Only the awesome thing that led them, delicate for all its bulk, through the tall, silent trees for a measureless time until they came to a clearing and into it, one by one, and without a word spoken or a sound Crispin knew that this was the place of sacrifice. Archilochus of Arethae, he thought, had not been born when men and women were dying for Ludan in this grove.
The bison turned.
They stood facing him in a row, Kasia between the two men. Crispin drew a breath. He looked across the girl at Vargos. Their eyes met. The mist had lifted. It was grey and cold, but one could see clearly here. He saw the fear in the other man’s eyes and also saw that Vargos was fighting it. He admired him then, very much.
‘I am sorry,’ he said, words in the wood. It seemed important to say this. Something-an acknowledgement-from the world beyond this glade, these encircling trees where the wet leaves fell silently on the wet cold grass. Vargos nodded.
The girl sank to her knees.
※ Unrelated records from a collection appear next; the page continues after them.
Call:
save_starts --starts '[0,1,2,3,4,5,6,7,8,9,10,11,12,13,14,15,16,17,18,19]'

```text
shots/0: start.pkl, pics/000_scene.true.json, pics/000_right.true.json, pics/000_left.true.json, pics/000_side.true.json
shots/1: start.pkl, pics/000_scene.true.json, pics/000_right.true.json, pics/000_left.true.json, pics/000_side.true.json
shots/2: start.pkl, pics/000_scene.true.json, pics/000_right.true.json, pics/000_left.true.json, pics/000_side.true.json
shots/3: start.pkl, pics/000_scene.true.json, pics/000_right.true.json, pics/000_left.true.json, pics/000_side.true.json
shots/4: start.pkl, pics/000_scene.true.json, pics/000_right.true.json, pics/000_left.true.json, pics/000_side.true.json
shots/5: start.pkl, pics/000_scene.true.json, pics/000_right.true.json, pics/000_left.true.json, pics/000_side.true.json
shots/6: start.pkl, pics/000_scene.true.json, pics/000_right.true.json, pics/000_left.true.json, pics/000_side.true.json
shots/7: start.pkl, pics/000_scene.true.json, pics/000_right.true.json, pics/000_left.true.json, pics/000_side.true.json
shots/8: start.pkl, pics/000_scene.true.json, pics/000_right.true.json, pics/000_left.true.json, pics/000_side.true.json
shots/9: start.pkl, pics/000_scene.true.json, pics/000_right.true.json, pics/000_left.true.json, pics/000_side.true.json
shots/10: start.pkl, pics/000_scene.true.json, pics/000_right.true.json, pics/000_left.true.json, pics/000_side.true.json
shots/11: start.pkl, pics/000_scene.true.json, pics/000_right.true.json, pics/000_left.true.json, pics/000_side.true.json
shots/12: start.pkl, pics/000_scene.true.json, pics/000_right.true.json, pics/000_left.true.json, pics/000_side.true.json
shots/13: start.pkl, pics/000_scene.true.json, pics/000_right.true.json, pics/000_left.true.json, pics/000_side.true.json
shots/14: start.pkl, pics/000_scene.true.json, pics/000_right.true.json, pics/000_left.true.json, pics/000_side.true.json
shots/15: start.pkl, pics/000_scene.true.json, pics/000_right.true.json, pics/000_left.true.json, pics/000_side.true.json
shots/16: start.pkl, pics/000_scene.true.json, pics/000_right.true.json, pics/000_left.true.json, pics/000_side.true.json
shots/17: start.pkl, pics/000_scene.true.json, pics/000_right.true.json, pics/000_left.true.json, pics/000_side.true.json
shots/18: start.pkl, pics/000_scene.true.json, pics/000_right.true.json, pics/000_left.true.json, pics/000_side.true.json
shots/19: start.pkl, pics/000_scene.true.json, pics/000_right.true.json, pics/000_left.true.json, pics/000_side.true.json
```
She seemed very small, a child almost, lost inside his second cloak. Pity twisted in Crispin. He looked at the creature before them, into the dark, huge, ancient eyes, and he said, quietly, ‘You have claimed blood and a life already on the road. Need you take hers as well? Ours?’
He had not known he was going to say that. He heard Vargos suck in his breath. Crispin prepared himself for death. The earth rumbling as before. The ripping of those horns through his flesh. He continued to look into the bison’s eyes, an act as courageous as anything he’d ever done in his life. And what he saw there, unmistakably, was not anger or menace but loss. And it was in that moment that Linon finally spoke. ‘He doesn’t want the girl,’ the bird said very gently, almost tenderly, in his mind. ‘He came for me. Lay me on the ground, Crispin.’ ‘What?’ He said it aloud, in bewildered astonishment. The bison remained motionless, gazing at him. Or not, in fact, at him. At the small bird about his throat on the worn leather thong.
‘Do it, my dear. This was written long ago, it seems. You are not the first man from the west to try to take a sacrifice from Ludan.’ ‘What? Zoticus? What did-‘
His mind spinning, Crispin remembered something and clutched it like a spar. That long conversation in the alchemist’s home, holding a cup of herbal tea, hearing the old man’s voice: ‘I have the only access to certain kinds of power. Found in my travels, in a guarded place . . . and at some risk.’
Something began-only just began-to come clear for him. A different kind of mist beginning to rise. He felt the beating of his own heart, his life.
‘Of course, Zoticus, ‘Linon said, still gently. ‘Think, my dear. How else would I have known the rites? There is no time, Crispin. This is in doubt, still. He is waiting, but it is a place of blood. Take me from your neck. Lay me down. Go. Take the others. You have brought me back. 1 believe you will be permitted to leave.’
Crispin’s mouth was dry again. A taste like ashes. No one had moved since the girl sank to her knees. There was no wind in the clearing, he realized. Mist hung suspended about the branches of the trees. When the leaves fell, it was as if they descended from clouds. He saw puffs of white where the bison breathed in the cold.
‘And you?’ he asked silently. ‘Do I save her and leave you behind?’ He heard, within, a ripple of laughter. Amazingly. ‘Oh, my dear, thank you for that. Crispin, my body ended here when you were still a child in the world. He thought the released soul might be freely taken when the sacrifice was made. In the moment of that power. He was right and wrong, it seems. Do not pity me. But tell Zoticus. And tell him, also, for me . . .’
An inward silence, to match the one in the grey, still glade. And then: ‘There is no need. He will know what I would have said. Tell him goodbye. Put me down now, dear. You must leave, or never leave.’